Ketua Asosiasi Driver Online, Taha Syafariel, menambahkan bahwa hubungan kemitraan saat ini tidak setara. Aturan pun terfragmentasi di berbagai kementerian:
Tarif dan kuota mitra sendiri diatur oleh Kementerian Perhubungan, lalu status kemitraan oleh Kementerian Ketenagakerjaan, dan terakhir tarif layanan oleh Kementerian Komunikasi dan Digital.
Meski begitu, Taha mengakui bahwa logika pengemudi sebagai pelaku UMKM bisa diterima, karena mereka menggunakan kendaraan pribadi sebagai aset usaha.
Dari sisi pemerintah, Menteri UMKM Maman Abdurrahman menyebut pengemudi ojol berhak atas berbagai fasilitas bila dikategorikan sebagai UMKM, mulai dari pelatihan, kredit bunga rendah, subsidi BBM, hingga akses LPG 3 kg.
Ekonom Universitas Paramadina, Wijayanto Samirin, melihat peluang jangka panjang dari usulan ini.
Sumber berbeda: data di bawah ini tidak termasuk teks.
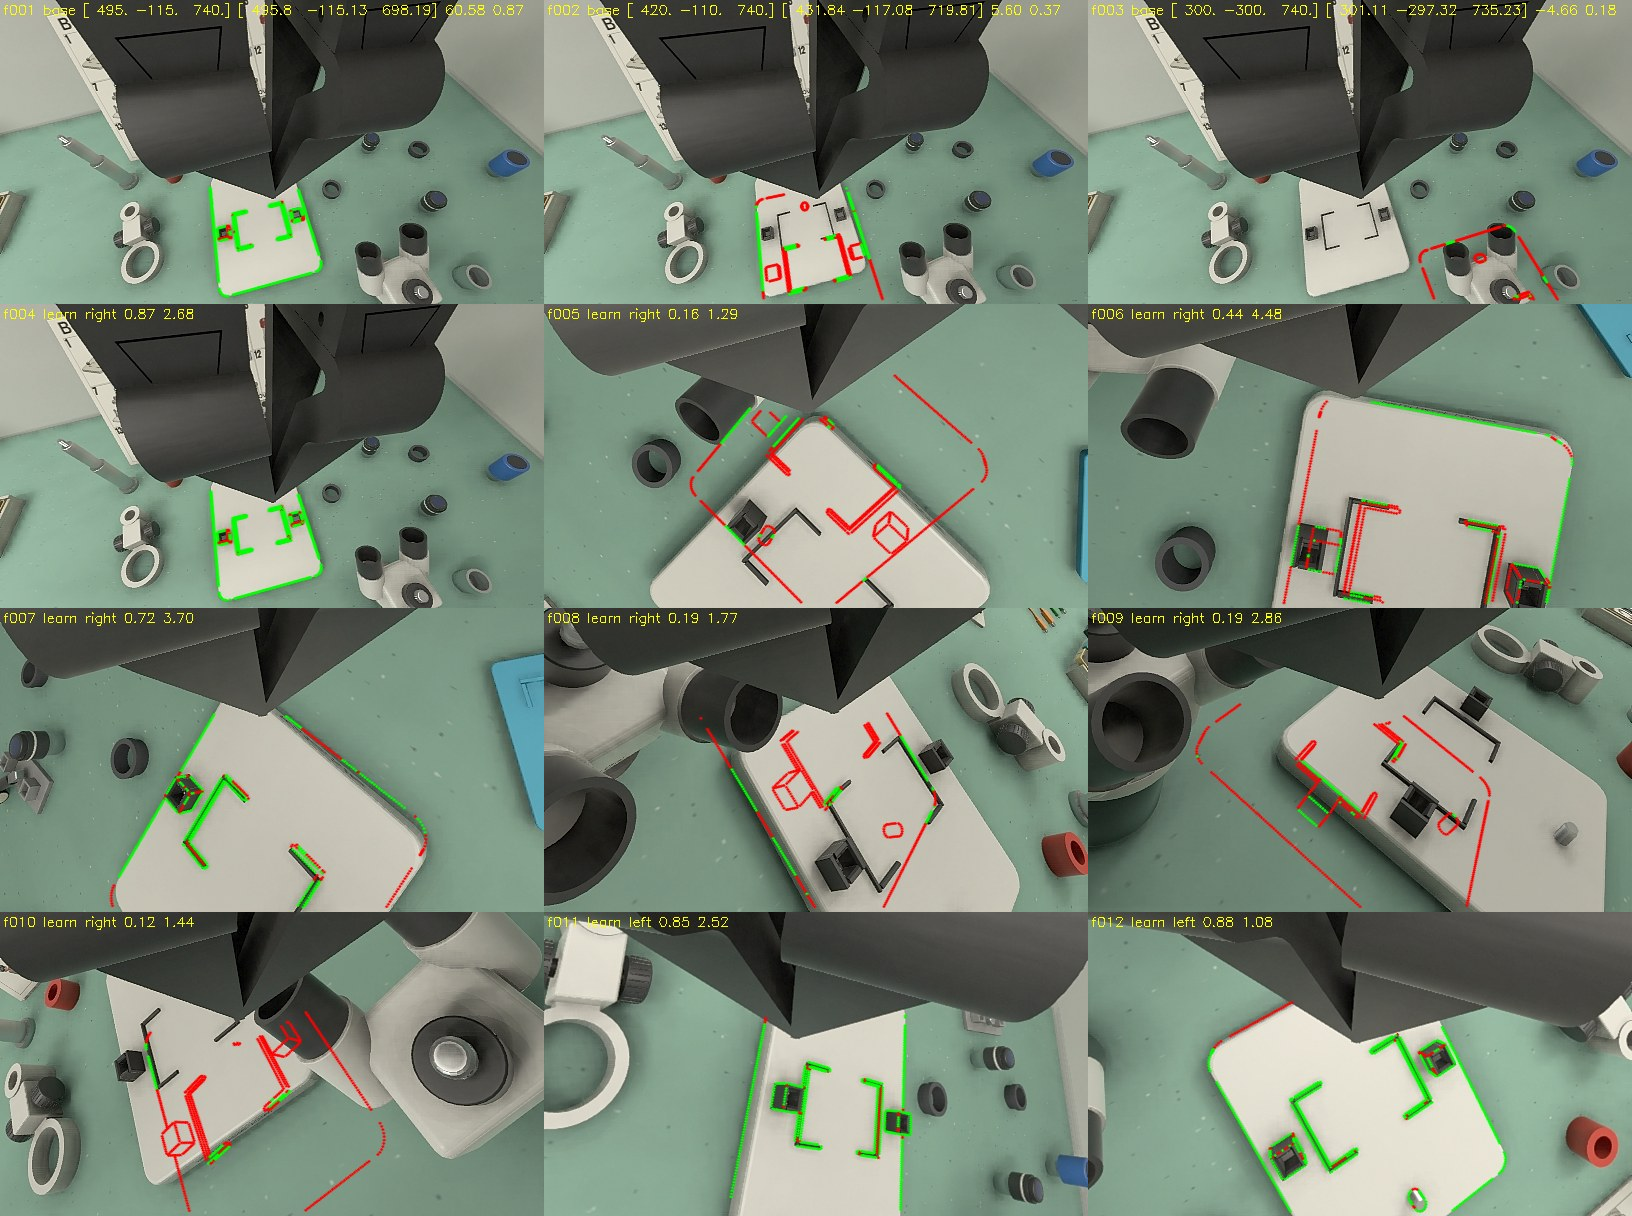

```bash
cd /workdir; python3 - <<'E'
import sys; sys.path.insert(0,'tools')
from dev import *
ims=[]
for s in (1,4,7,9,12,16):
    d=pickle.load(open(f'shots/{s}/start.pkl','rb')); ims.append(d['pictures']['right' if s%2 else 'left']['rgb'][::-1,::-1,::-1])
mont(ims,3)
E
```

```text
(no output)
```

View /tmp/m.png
Menurutnya, status UMKM bisa membantu pengemudi mengembangkan usaha dan mengakses pembiayaan bank.
“Bisnisnya bisa tumbuh dari sekadar narik ke aktivitas ekonomi lain,” katanya.
Ia juga menambahkan dengan dikategorikannya Ojol sebagai UMKM, mereka mendapat akses kredit bersubsidi untuk UMKM dan berbagai program di bawah Kementerian UMKM.
Kini, diskusi antara pemerintah dan asosiasi driver masih berlangsung. Yang jelas, baik status UMKM maupun karyawan, keduanya memiliki konsekuensi, dan para pengemudi berharap kebijakan yang muncul benar-benar berpihak pada perlindungan mereka.